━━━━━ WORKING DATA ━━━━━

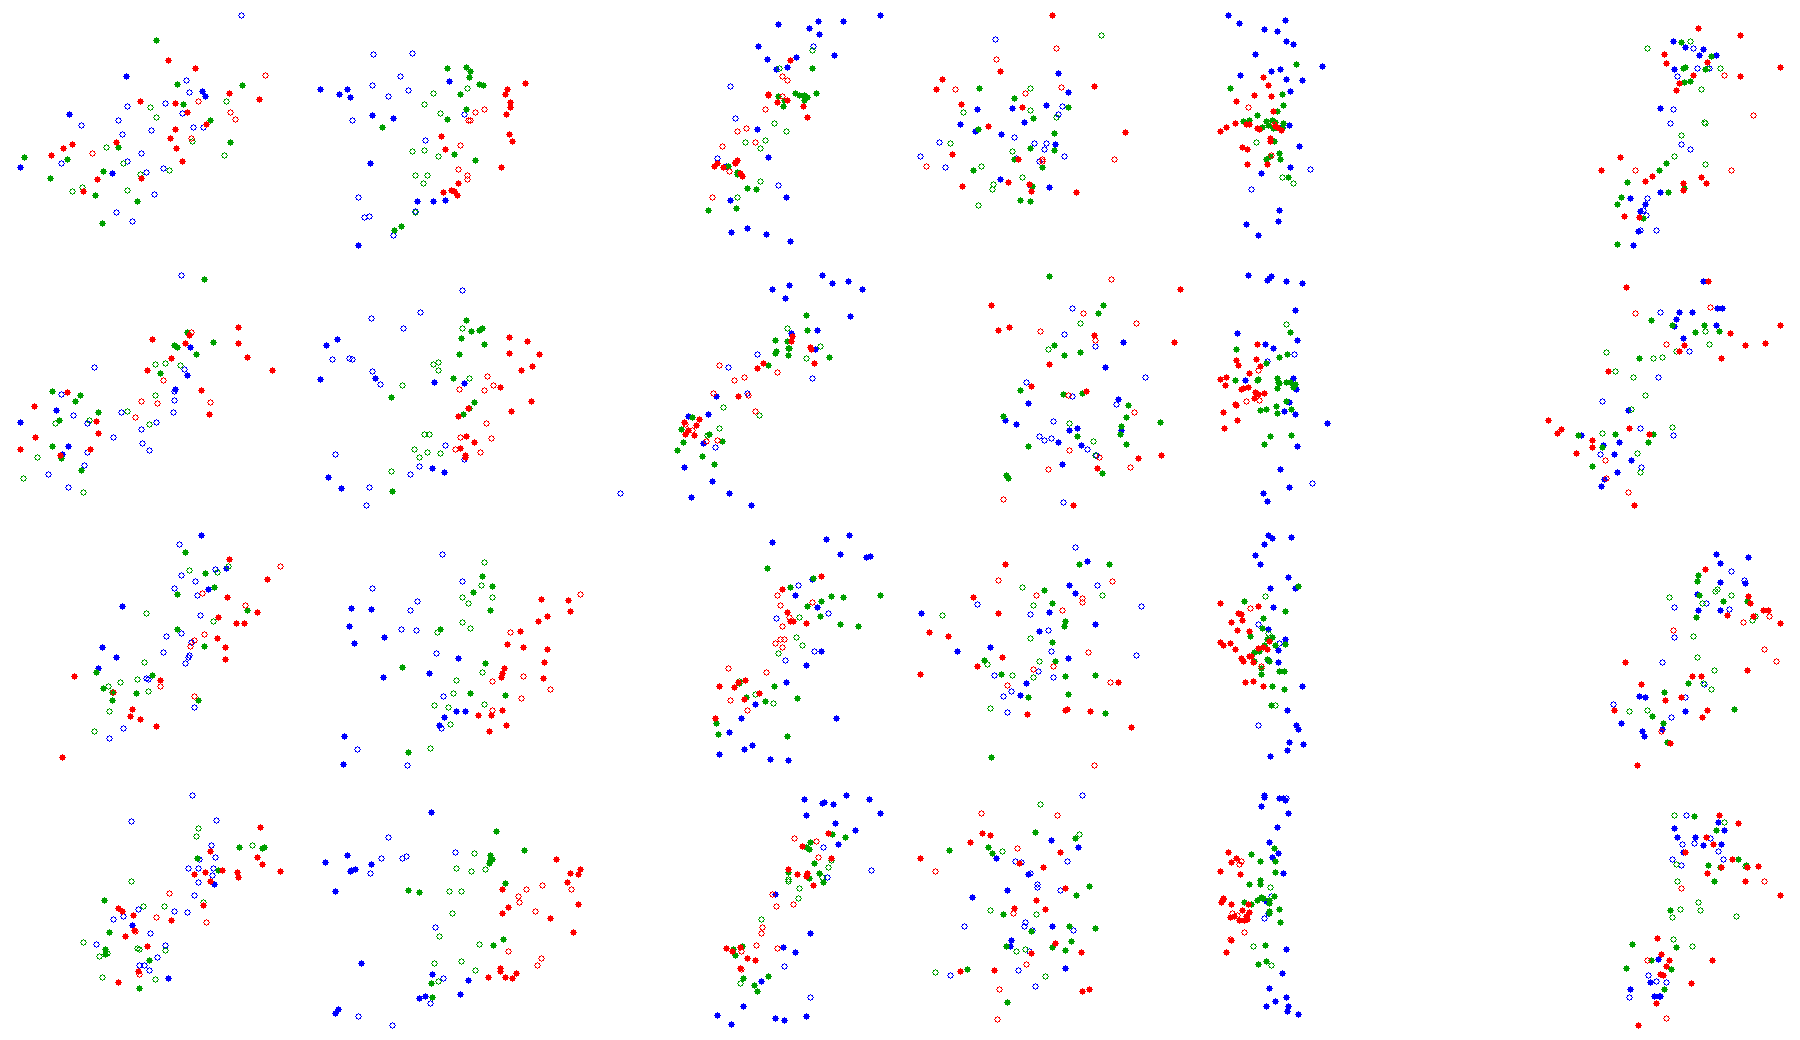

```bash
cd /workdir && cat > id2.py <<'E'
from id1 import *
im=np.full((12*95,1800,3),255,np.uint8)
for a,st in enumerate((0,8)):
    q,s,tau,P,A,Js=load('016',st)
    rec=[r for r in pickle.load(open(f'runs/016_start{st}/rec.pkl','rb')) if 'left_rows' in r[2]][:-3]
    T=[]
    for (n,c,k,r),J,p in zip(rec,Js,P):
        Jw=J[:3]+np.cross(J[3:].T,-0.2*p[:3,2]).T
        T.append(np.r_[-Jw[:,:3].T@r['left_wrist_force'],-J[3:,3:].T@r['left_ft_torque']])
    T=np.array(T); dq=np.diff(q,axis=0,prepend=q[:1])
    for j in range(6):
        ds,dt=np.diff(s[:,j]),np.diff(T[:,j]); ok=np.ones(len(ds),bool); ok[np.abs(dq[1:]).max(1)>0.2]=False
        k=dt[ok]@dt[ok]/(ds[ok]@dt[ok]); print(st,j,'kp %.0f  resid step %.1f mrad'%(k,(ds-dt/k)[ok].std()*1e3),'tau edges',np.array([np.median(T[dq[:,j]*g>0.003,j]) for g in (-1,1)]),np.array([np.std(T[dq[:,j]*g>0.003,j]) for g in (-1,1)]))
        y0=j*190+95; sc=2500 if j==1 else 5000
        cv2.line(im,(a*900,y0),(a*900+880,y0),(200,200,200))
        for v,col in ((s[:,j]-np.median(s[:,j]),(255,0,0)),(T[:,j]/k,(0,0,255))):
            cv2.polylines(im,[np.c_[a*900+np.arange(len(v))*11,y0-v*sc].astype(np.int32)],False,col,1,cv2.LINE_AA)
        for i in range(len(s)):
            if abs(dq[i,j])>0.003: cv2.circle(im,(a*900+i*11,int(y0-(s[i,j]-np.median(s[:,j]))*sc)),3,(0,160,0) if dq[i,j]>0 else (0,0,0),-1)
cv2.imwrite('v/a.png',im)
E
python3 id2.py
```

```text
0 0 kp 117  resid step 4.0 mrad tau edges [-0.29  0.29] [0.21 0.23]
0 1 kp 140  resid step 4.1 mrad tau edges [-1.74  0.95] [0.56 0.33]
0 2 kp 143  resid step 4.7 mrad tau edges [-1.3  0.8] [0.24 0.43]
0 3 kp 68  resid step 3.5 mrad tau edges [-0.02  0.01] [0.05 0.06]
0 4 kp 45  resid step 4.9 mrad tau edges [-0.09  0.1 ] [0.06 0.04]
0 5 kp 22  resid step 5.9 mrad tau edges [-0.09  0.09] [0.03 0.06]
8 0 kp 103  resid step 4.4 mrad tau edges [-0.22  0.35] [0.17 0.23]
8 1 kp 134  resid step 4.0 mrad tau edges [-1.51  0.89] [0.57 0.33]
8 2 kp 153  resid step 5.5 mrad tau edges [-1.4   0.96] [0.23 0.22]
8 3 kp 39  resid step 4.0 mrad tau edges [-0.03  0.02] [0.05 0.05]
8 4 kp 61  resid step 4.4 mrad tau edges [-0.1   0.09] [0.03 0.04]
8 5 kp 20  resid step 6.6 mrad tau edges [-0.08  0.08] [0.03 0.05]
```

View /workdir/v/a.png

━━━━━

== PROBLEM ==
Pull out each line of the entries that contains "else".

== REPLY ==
        y0=j*190+95; sc=2500 if j==1 else 5000
            if abs(dq[i,j])>0.003: cv2.circle(im,(a*900+i*11,int(y0-(s[i,j]-np.median(s[:,j]))*sc)),3,(0,160,0) if dq[i,j]>0 else (0,0,0),-1)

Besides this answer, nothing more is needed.